Bloquez la lecture automatique des vidéos. Le navigateur Firefox permet dans sa dernière version de bloquer par défaut la lecture automatique de toutes les vidéos. Ainsi, vous faites un geste pour la planète tout en évitant de réveiller la personne qui dort à vos côtés ou de surprendre vos collègues de bureau avec les sons qui s’échappent inopinément de votre ordinateur.
Utilisez le mode veille avec discernement. Un ordinateur en veille utilise encore 20 à 40 % de sa consommation en marche. Autant l’arrêter le plus souvent possible !

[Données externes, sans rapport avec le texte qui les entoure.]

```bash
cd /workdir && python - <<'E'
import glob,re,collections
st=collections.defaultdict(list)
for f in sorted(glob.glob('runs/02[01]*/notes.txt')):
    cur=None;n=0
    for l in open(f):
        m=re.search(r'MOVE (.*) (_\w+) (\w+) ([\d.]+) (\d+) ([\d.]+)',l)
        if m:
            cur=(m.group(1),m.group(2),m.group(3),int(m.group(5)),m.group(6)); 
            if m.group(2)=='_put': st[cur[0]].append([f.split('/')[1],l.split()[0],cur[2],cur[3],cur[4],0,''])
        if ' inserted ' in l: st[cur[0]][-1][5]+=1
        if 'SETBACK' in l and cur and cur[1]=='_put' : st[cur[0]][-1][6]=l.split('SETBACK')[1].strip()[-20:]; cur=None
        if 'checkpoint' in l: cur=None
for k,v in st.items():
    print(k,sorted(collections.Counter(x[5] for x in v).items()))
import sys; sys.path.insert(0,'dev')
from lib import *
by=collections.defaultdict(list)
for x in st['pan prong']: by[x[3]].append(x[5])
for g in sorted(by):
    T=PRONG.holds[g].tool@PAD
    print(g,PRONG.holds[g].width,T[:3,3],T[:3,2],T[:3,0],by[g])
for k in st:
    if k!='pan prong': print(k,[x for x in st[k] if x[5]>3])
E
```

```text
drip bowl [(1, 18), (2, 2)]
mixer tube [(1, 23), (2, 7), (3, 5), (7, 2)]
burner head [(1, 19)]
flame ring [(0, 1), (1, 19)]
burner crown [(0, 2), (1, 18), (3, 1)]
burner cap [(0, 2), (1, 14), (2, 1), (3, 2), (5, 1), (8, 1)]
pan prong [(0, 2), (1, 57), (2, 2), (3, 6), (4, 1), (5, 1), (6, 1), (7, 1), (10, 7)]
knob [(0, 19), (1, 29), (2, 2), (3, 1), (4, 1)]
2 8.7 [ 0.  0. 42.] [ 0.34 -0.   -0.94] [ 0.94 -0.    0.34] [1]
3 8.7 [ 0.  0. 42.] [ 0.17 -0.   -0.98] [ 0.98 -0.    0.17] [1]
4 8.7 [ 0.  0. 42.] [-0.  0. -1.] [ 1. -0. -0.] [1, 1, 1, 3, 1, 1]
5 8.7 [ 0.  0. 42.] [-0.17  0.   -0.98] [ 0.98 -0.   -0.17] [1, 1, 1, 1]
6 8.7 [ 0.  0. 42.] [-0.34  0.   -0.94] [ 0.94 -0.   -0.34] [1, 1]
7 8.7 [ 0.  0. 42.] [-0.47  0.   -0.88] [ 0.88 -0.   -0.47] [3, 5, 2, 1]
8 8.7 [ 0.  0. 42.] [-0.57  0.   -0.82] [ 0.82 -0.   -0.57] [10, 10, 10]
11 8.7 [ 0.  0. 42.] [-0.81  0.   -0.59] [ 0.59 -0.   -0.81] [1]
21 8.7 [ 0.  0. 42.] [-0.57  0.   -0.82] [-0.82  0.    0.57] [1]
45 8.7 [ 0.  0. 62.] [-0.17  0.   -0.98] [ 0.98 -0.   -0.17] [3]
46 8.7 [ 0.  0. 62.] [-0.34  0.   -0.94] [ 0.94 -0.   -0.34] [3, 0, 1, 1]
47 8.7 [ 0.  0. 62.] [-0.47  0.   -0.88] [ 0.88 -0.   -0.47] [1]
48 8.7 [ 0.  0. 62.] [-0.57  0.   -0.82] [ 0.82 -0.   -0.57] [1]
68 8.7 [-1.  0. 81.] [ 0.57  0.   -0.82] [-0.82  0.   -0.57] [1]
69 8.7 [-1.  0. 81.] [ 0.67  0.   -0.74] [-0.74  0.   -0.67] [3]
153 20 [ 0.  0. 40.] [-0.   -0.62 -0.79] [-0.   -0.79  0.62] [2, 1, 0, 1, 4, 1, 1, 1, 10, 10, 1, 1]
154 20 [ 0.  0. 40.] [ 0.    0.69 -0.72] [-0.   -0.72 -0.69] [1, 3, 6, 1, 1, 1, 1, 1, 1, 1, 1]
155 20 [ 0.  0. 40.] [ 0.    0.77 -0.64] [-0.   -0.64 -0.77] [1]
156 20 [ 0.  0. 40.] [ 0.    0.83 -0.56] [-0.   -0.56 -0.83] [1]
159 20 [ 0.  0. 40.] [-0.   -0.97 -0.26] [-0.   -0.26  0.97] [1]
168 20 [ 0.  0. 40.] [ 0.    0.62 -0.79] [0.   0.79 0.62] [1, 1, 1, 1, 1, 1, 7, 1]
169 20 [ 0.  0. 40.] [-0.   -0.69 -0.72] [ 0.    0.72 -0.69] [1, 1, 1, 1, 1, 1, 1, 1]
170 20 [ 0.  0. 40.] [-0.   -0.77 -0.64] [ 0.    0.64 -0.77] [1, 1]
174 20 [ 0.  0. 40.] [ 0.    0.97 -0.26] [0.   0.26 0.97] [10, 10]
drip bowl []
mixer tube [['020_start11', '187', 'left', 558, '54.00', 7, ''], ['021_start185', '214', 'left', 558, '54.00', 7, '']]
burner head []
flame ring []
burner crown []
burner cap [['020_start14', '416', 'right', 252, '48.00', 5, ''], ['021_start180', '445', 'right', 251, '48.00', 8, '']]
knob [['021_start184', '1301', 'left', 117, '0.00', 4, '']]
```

Evitez les économiseurs d’écran avec des graphismes en 3D. Ne les confondez pas avec les économiseurs d’énergie qui assurent des économies conséquentes quand l’ordinateur est en veille.
Pour limiter la consommation énergétique des courriels : 
- Réduire le nombre de destinataires au minimum utile : soustraire un destinataire permet de gagner 6 g équivalent CO.
- Envoyer plutôt des documents faciles à lire et rapides à consulter
- Optimiser la taille des documents  (fichiers compressés, images et PDF basse résolution, lien hyper-texte à la place d’un document...).
- Supprimer les pièces jointes attachées au message quand je réponds.
- Limiter le temps de stockage des mails et des pièces jointes..
- Eviter les envois avec des documents très volumineux

Selon GreenIT, « quelques mesures simples permettraient de réduire considérablement (de 27 à 52 %) l’empreinte environnementale du numérique : réduire le nombre d’objets connectés en favorisant leur mutualisation et leur substitution, réduire le nombre d’écrans plats, augmenter la durée de vie des équipements, réduire les besoins des services numériques via leur écoconception.